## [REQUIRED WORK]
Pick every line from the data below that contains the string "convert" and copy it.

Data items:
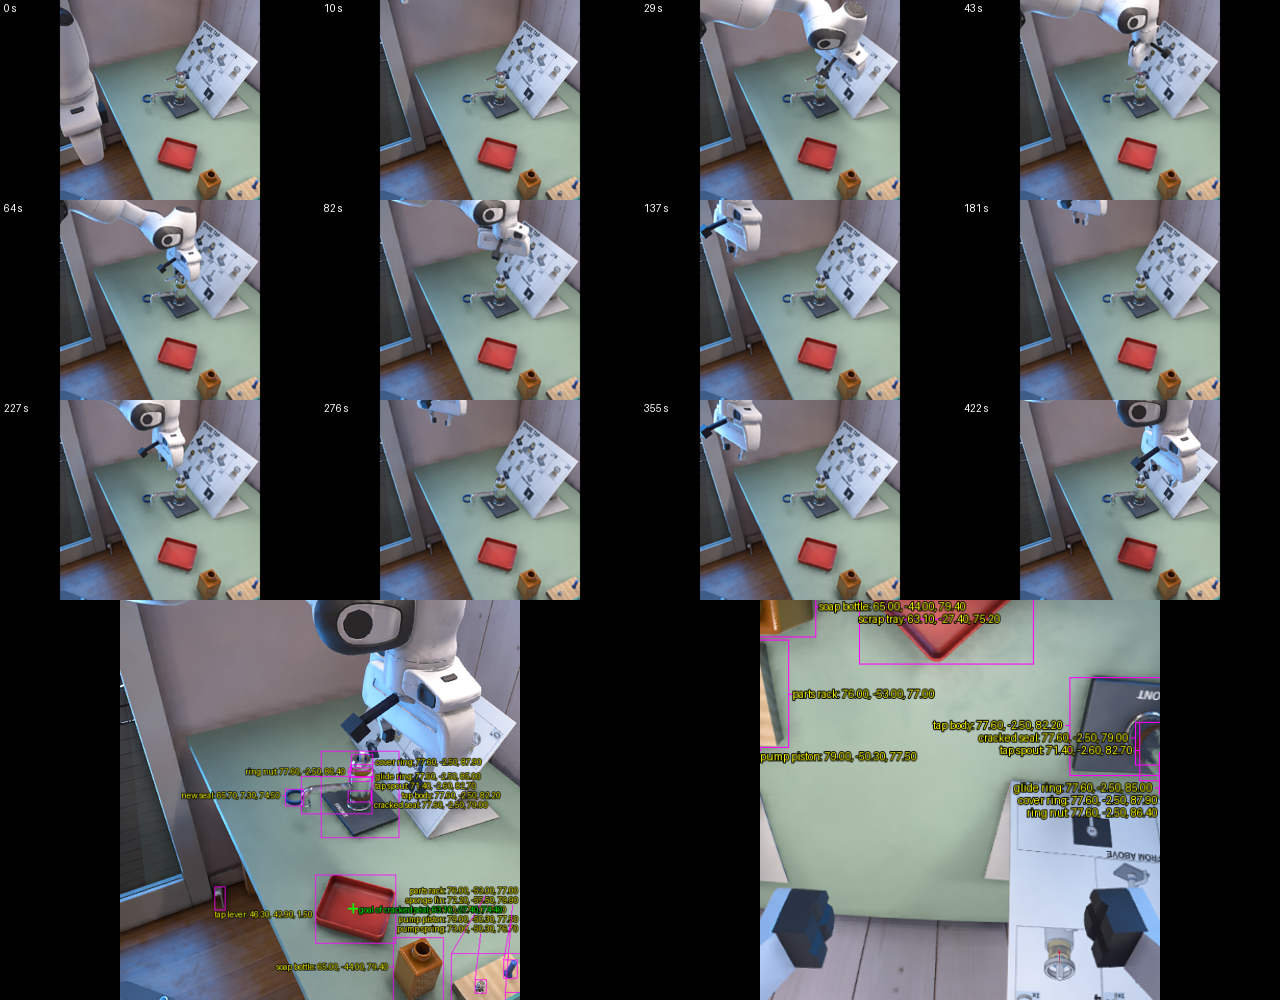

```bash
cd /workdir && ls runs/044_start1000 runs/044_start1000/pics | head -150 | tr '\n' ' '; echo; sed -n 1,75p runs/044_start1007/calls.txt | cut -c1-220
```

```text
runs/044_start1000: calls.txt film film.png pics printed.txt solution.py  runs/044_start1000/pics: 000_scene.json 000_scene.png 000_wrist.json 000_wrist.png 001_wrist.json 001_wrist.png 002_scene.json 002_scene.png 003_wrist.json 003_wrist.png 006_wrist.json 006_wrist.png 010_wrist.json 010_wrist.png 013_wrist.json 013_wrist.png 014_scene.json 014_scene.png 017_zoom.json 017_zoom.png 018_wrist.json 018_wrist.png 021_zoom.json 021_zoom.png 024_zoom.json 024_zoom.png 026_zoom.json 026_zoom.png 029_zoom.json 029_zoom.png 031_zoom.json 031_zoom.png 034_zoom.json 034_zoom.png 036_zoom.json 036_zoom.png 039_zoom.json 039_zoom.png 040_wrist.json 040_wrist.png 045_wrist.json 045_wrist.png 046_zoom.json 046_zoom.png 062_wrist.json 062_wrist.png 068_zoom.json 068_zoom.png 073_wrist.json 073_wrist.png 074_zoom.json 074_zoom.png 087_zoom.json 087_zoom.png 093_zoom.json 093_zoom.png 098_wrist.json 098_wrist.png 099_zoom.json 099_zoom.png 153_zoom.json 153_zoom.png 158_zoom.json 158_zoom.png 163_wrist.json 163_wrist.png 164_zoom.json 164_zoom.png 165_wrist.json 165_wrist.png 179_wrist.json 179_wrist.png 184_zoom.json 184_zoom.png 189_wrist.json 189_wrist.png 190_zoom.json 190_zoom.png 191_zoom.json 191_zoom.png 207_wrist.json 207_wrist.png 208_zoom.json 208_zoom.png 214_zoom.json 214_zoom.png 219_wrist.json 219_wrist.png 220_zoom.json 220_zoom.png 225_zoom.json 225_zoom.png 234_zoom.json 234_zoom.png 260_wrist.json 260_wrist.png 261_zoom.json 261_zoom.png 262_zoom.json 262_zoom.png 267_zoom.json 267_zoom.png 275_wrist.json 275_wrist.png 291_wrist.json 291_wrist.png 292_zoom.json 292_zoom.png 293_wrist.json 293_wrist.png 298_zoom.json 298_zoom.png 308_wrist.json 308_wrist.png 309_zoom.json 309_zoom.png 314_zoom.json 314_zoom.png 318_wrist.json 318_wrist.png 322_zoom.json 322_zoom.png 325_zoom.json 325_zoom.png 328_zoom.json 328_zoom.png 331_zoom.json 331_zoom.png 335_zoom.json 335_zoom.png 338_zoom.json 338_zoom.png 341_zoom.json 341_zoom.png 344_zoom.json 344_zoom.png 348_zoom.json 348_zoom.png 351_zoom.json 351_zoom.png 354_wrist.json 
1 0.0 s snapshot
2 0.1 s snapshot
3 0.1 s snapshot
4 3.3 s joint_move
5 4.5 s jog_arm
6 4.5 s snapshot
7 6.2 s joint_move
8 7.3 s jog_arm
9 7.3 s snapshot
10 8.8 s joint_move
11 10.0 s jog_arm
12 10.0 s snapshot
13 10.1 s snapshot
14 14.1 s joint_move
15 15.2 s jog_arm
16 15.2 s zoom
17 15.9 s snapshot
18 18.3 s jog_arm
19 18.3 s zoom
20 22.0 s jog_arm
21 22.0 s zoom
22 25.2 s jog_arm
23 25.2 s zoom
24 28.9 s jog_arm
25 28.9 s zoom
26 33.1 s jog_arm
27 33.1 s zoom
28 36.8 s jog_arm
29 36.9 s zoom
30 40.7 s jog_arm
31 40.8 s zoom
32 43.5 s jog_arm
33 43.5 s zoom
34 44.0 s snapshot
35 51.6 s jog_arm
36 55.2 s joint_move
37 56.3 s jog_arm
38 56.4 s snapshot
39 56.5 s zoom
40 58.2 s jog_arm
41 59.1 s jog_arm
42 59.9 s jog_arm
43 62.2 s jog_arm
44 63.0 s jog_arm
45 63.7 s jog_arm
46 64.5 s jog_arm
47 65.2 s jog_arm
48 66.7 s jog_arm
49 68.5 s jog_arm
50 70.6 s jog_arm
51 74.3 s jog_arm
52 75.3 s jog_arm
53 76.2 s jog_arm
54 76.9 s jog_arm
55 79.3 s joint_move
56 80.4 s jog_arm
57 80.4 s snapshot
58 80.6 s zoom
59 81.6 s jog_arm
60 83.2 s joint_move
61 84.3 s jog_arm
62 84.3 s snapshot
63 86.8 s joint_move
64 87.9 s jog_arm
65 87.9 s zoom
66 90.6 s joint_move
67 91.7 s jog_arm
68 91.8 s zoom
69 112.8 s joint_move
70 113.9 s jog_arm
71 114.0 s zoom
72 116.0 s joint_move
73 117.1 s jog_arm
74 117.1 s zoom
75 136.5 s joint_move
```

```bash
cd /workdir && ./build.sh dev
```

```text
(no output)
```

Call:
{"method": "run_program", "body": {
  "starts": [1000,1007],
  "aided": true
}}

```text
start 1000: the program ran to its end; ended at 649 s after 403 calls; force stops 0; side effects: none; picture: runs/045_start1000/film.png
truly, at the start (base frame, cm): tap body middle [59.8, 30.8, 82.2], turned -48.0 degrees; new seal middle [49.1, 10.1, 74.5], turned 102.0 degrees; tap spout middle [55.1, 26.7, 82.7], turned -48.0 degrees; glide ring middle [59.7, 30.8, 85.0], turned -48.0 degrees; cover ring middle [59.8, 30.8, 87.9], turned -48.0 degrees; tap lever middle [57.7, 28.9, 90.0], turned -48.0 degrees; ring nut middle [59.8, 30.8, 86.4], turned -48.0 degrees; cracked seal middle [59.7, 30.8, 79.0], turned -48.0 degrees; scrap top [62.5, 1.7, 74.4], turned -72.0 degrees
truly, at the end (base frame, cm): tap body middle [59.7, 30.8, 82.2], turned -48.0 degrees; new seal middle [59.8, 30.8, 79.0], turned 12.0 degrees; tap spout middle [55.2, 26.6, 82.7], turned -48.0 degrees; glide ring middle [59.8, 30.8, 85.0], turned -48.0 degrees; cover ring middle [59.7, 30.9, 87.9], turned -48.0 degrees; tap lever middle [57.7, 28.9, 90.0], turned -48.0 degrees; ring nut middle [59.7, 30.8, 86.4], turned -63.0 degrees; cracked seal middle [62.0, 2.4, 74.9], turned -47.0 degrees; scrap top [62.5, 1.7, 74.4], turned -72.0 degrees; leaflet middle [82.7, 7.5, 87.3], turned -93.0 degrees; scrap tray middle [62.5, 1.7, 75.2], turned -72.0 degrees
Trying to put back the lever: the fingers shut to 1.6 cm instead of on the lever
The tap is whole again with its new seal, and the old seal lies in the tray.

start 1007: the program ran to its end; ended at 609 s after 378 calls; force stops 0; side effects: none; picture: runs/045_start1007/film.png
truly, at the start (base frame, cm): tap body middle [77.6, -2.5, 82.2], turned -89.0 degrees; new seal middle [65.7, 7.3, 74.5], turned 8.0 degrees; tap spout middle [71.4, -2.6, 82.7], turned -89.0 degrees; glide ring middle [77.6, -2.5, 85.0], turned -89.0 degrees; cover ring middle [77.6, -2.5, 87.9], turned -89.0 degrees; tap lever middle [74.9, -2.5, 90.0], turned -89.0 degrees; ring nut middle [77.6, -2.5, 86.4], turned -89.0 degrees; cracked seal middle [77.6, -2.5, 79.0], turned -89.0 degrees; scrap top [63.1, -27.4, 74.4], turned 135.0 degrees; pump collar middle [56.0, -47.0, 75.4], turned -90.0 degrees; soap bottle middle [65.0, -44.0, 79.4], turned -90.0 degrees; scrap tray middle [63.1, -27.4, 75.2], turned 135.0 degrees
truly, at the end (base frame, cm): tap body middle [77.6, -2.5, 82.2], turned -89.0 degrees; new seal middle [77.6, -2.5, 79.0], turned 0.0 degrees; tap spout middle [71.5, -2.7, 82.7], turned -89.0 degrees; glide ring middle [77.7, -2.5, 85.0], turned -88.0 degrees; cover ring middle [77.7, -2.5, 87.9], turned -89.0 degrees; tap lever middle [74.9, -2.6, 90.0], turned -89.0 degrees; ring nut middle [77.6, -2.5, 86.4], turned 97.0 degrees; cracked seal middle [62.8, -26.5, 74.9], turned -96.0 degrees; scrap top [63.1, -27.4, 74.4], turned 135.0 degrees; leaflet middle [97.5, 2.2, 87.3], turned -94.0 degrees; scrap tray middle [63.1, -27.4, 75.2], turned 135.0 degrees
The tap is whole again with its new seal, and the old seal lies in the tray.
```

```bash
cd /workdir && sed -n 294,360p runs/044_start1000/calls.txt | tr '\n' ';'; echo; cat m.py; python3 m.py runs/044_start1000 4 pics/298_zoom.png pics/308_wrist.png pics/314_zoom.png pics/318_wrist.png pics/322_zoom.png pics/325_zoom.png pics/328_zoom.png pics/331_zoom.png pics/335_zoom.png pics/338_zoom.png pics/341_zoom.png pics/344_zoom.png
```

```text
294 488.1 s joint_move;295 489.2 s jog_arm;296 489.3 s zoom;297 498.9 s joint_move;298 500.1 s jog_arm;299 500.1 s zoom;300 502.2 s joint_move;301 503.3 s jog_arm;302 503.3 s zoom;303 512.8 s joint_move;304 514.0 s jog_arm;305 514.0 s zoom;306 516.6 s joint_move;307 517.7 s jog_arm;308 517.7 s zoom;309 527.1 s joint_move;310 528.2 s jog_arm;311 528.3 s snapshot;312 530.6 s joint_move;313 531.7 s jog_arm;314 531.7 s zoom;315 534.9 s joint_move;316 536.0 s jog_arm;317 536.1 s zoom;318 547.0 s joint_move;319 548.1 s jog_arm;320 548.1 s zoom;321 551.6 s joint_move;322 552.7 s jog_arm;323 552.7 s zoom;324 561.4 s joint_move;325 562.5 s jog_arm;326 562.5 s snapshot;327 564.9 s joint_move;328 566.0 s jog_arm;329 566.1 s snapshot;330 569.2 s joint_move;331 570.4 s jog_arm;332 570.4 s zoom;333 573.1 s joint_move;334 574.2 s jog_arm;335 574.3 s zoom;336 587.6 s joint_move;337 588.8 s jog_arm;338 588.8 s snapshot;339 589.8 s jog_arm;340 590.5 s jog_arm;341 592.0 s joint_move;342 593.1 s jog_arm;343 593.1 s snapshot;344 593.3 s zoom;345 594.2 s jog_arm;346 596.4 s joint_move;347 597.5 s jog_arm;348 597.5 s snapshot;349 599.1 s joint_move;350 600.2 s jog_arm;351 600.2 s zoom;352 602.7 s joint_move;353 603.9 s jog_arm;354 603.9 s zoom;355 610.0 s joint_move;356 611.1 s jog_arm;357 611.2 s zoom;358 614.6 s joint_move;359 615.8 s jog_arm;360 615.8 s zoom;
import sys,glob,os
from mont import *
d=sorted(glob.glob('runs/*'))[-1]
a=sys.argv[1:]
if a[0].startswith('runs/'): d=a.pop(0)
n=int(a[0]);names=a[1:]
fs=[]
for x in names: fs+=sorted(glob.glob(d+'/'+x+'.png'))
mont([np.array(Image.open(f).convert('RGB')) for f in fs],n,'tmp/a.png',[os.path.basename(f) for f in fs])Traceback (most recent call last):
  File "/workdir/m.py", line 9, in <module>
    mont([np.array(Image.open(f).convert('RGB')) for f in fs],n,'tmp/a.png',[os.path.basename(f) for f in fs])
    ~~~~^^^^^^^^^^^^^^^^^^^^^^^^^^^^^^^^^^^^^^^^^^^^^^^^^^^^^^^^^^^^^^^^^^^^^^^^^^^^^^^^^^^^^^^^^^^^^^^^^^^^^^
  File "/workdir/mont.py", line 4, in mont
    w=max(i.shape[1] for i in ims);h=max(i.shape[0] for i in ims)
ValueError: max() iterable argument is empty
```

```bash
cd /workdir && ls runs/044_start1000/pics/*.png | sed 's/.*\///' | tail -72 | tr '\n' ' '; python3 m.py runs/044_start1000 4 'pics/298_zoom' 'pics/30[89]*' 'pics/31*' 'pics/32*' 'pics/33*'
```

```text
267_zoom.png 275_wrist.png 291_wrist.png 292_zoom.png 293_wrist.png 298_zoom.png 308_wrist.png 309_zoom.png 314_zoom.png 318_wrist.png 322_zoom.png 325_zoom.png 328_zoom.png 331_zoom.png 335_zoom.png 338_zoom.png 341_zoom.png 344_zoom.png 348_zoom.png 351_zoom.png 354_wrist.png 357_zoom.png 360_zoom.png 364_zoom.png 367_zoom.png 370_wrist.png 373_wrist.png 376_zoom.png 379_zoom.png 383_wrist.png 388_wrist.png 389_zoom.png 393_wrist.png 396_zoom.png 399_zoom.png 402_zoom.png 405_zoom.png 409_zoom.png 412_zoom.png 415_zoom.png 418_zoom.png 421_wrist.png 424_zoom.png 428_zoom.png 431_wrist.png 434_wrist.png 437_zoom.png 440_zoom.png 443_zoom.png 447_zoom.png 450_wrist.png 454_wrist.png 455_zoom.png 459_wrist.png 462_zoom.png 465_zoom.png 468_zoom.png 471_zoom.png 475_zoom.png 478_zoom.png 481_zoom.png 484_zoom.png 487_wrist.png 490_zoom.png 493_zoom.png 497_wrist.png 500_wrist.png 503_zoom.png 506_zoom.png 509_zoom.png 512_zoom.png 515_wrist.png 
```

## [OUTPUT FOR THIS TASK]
mont([np.array(Image.open(f).convert('RGB')) for f in fs],n,'tmp/a.png',[os.path.basename(f) for f in fs])Traceback (most recent call last):
    mont([np.array(Image.open(f).convert('RGB')) for f in fs],n,'tmp/a.png',[os.path.basename(f) for f in fs])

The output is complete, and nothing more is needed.